The U.S. Securities and Exchange Commission (SEC) has voiced significant legal concerns regarding the Ethereum and Solana exchange-traded fund (ETF) proposals submitted jointly by REX Shares and Osprey Funds. In documents filed on May 30, the SEC identified critical unresolved questions related to the ETFs’ legal structures, potentially blocking the funds from moving forward.
According to the SEC filing, the agency is particularly concerned about whether the proposed REX-Osprey ETFs for Ethereum and Solana qualify as investment companies. Under established laws, an entity classified as an investment company must primarily engage in holding or trading securities, or at least 40% of its assets must be made up of securities. The SEC warned the ETFs’ current filings—as structured—might not properly reflect their legal status, potentially misleading prospective investors.

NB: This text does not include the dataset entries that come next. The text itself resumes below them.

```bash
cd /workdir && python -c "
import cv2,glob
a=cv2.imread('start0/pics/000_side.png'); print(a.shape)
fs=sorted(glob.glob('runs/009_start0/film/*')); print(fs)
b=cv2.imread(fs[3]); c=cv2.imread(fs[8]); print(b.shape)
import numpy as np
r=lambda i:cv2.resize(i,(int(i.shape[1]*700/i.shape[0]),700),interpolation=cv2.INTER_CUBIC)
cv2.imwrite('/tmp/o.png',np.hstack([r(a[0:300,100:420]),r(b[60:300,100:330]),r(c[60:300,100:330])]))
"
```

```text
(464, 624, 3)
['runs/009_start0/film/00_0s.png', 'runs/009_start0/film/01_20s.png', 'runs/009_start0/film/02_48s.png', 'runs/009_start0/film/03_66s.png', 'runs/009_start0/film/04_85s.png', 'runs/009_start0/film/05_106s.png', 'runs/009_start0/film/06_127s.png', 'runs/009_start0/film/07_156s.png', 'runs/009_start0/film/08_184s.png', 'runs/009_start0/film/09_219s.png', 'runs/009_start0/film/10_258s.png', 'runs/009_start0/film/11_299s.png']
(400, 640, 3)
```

Another point raised by the regulatory body involves compliance with Rule 6c-11 of the Investment Company Act, a regulation setting exchange listing standards for funds aiming to be traded publicly. Given these concerns, the SEC directed the firms to amend and update their filings before further consideration can be granted to the ETF proposals.
Market analysts noted an unconventional approach taken by REX Shares and Osprey Funds, especially their decision to structure these ETFs as C corporations—a relatively unusual tactic intended to circumvent uncertainties around whether cryptocurrencies, specifically Ethereum (ETH) and Solana (SOL), are considered securities under the Investment Company Act. By adopting a C corporation entity and establishing subsidiaries in the Cayman Islands, the companies attempted to bypass strict regulations that apply to crypto custody providers.
Commenting on this structure, Bloomberg analyst James Seyffart highlighted the “clever workarounds” embedded within these ETF proposals, which enabled the funds to come into effect without passing through the SEC’s conventional 19b-4 approval process. Despite this, as of June 2, 2025, no U.S.-based exchanges have listed either of the funds, casting additional uncertainty on their timeline and viability.
The SEC’s pushback illustrates an ongoing caution and stringent oversight in clearing crypto-based financial products, signifying that ETF issuers must clearly meet established legal requirements before gaining entry into U.S. financial markets.